スライド式ダイクロイックミラーセットとlong passフィルターセットの間には、全反射/全透過のミラー切り替えがあり、光路を膜電位計測用のディテクターのポートから標本モニター用のカラーCCDカメラのポートに切り替えることができる。実際の測定では、まず光路をCCDカメラ側にした状態で、標本の観察を行いながらレーザー光の照射位置合わせを行い(スライド式ダイクロイックミラーセットはハーフミラーにセット)、次いで、光路をディテクター側に切り替えて(スライド式ダイクロイックミラーセットはDM650にセット)、photo-stimulation、膜電位の光学計測を同時に行えるようにした。
3.脱分極誘発色素の合成、スクリーニング
色素のスクリーニングには、鶏胚迷走神経摘出標本を用いた。
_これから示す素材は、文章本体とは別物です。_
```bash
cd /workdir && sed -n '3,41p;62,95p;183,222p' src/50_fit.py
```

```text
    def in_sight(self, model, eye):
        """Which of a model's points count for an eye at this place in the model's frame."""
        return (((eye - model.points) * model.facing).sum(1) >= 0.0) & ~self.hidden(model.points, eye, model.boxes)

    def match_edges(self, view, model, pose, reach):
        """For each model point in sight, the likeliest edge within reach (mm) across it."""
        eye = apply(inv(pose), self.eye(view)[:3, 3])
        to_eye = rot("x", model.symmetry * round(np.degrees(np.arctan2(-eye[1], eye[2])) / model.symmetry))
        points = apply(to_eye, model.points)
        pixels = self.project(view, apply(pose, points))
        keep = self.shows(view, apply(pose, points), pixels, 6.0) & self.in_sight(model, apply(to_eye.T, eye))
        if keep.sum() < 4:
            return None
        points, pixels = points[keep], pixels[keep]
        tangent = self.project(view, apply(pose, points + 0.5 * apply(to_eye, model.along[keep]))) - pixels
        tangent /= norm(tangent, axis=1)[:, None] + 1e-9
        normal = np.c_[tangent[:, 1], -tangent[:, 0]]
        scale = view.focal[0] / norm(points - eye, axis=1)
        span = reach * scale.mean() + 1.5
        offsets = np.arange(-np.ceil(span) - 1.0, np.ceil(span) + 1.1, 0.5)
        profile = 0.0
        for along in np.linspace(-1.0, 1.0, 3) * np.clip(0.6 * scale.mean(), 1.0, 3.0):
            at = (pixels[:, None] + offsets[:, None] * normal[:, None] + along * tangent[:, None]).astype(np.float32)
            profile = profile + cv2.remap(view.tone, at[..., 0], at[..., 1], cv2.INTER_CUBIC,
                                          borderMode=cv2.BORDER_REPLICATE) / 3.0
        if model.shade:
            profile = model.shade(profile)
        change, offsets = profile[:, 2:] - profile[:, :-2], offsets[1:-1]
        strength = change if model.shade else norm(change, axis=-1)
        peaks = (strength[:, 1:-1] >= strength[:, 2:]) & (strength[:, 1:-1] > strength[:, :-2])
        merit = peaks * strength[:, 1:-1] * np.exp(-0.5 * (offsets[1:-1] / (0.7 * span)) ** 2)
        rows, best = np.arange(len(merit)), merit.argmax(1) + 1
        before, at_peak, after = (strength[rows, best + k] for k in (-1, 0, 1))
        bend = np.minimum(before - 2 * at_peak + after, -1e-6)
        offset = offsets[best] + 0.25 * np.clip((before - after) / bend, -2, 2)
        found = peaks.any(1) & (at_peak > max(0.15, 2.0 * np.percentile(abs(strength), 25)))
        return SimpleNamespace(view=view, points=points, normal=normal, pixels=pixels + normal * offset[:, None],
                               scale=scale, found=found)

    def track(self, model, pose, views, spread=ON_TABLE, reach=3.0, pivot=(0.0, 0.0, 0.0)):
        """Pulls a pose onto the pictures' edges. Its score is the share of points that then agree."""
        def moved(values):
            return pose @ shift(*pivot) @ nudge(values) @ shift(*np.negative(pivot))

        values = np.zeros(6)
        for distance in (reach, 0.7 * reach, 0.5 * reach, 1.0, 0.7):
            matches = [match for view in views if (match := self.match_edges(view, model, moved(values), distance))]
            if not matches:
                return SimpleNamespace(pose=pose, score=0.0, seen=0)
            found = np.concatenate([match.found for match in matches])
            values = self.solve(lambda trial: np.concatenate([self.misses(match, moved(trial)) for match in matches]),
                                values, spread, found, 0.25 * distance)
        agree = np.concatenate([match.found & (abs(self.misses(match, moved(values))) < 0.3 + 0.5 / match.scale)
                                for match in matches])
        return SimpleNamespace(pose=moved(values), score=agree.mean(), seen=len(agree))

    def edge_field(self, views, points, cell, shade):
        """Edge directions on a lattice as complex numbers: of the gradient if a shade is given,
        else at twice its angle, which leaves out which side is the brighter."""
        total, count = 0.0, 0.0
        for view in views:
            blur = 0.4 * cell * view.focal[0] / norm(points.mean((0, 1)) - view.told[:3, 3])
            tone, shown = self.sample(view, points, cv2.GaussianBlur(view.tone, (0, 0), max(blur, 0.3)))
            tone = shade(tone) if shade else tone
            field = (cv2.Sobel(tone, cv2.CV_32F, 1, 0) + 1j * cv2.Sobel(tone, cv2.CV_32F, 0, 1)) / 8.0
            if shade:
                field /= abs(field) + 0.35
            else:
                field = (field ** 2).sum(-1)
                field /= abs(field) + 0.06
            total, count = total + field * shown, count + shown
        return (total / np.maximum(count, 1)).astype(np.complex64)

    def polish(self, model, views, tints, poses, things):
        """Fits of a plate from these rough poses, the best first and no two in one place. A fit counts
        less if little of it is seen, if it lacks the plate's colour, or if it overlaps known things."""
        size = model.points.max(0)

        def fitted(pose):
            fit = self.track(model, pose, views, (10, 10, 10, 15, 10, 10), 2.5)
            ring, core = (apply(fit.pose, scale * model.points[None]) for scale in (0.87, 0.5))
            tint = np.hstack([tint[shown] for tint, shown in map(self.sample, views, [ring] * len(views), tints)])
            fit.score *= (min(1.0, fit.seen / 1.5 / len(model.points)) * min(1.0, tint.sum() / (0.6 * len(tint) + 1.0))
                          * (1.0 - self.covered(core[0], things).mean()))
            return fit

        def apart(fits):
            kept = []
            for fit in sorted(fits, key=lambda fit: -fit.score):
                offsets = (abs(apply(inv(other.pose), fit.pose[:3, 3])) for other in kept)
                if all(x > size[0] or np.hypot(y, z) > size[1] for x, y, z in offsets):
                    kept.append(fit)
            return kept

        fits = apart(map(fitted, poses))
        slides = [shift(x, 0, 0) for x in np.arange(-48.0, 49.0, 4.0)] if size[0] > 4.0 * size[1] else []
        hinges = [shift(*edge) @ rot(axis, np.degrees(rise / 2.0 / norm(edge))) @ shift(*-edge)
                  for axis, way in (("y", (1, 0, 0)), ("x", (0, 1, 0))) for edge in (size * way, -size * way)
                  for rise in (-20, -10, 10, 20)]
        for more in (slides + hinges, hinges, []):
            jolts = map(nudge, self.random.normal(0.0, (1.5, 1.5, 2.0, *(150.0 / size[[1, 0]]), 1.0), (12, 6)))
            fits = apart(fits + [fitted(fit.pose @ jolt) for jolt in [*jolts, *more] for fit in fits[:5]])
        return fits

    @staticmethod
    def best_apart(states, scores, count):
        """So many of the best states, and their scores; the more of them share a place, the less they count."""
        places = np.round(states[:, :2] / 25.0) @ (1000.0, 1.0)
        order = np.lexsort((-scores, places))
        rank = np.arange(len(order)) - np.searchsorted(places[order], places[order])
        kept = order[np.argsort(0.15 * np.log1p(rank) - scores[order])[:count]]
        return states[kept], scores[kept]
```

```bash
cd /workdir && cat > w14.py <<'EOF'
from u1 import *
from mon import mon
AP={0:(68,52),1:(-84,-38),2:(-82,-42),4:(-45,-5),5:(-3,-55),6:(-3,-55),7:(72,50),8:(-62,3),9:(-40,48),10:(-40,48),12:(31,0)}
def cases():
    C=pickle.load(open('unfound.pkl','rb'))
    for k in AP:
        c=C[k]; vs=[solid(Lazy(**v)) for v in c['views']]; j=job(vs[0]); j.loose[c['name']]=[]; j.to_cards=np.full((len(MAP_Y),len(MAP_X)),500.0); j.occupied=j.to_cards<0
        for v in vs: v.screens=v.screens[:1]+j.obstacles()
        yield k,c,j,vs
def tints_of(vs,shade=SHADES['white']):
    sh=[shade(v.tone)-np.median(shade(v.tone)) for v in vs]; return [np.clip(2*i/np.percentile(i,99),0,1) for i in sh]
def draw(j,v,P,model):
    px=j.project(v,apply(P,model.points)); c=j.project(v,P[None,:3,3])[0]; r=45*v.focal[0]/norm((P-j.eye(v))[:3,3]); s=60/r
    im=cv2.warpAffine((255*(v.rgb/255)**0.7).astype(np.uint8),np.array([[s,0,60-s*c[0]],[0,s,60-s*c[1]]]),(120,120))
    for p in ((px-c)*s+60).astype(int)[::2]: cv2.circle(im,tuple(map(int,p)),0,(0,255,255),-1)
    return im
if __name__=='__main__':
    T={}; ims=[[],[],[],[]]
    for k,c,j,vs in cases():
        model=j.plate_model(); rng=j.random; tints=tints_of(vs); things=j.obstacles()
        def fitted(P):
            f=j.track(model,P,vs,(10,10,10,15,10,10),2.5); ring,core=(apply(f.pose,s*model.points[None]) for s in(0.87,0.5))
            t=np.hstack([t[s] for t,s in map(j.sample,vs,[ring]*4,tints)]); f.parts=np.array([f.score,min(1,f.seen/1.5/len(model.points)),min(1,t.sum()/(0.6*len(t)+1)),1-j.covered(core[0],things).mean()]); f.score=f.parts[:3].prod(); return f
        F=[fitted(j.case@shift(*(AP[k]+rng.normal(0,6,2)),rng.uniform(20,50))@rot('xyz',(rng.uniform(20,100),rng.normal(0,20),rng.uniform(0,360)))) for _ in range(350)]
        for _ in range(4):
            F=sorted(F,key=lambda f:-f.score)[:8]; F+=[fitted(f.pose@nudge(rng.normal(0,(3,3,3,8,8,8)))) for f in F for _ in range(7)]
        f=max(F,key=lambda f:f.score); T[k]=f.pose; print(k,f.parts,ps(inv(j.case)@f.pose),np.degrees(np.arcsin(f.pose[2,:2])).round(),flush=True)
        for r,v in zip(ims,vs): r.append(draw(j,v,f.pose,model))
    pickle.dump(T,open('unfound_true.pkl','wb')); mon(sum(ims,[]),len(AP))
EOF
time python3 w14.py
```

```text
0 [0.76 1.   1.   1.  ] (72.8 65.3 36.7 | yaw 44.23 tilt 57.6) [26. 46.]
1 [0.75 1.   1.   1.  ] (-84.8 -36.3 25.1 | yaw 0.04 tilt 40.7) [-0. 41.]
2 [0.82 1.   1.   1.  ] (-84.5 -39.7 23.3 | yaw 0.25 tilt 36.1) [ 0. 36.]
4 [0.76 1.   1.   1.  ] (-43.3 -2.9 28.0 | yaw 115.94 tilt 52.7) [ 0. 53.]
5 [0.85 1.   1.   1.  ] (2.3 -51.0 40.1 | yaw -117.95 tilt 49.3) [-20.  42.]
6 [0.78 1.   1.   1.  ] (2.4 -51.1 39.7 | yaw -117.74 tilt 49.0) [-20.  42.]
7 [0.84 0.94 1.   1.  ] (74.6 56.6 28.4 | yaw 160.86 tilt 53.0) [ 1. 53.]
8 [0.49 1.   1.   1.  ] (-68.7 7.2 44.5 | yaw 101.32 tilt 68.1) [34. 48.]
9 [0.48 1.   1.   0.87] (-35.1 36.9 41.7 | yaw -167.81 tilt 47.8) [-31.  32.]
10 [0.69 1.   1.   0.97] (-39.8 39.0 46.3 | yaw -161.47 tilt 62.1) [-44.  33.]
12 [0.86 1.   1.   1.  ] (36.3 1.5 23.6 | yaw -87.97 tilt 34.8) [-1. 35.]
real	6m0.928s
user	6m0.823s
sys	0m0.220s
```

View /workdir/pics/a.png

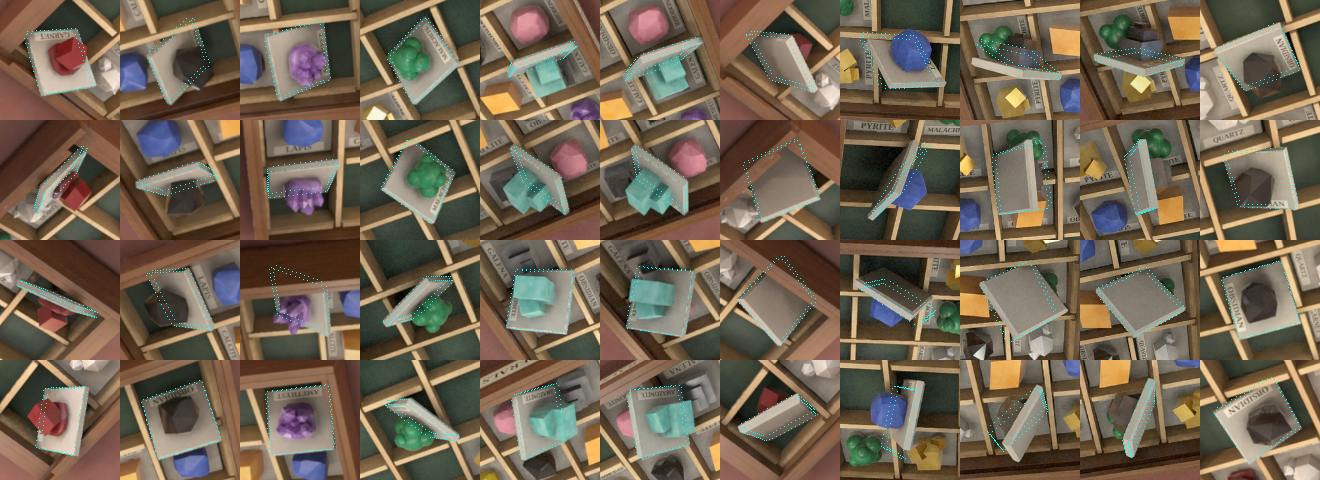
まずはじめに、無脊椎動物のin vitro神経節標本においてニューロンの脱分極を引き起こすRGA-30を対象とした。無脊椎動物で有効であった染色条件で鶏胚迷走神経摘出標本を染色すると、染色直後には電気刺激によっても活動電位を引き起こすことはできなかった。これは、RGA-30が、鶏胚の神経系においては毒性を有することを示している。これまでの研究で、膜電位感受性色素の場合にも、毒性には種特異性があることが示唆されている。そこで、次にRGA-30を見本として新しい色素の合成を林原生物化学研究所・感光色素研究所に依頼した。これまでに新しく合成に成功した色素は、NK2273、NK2275、NK2992、NK5156である。このうち、NK5156は鶏胚ではRGA-30のような毒性はみられなかった。その他の色素に関しては、現在その毒性の有無を調べている段階である。
4.今後の展望
本申請研究の二年間に、Laser photo-stimulation systemの作成はほぼ完了し、膜電位感受性色素を使ったイメージングには使えるようになった。しかしながら、本来の目的である「光刺激法」の完成には至らなかった。測定システムの改良と新しい色素の合成・スクリーニングにより、近い将来「光刺激」の技術の完成をみるものと確信している。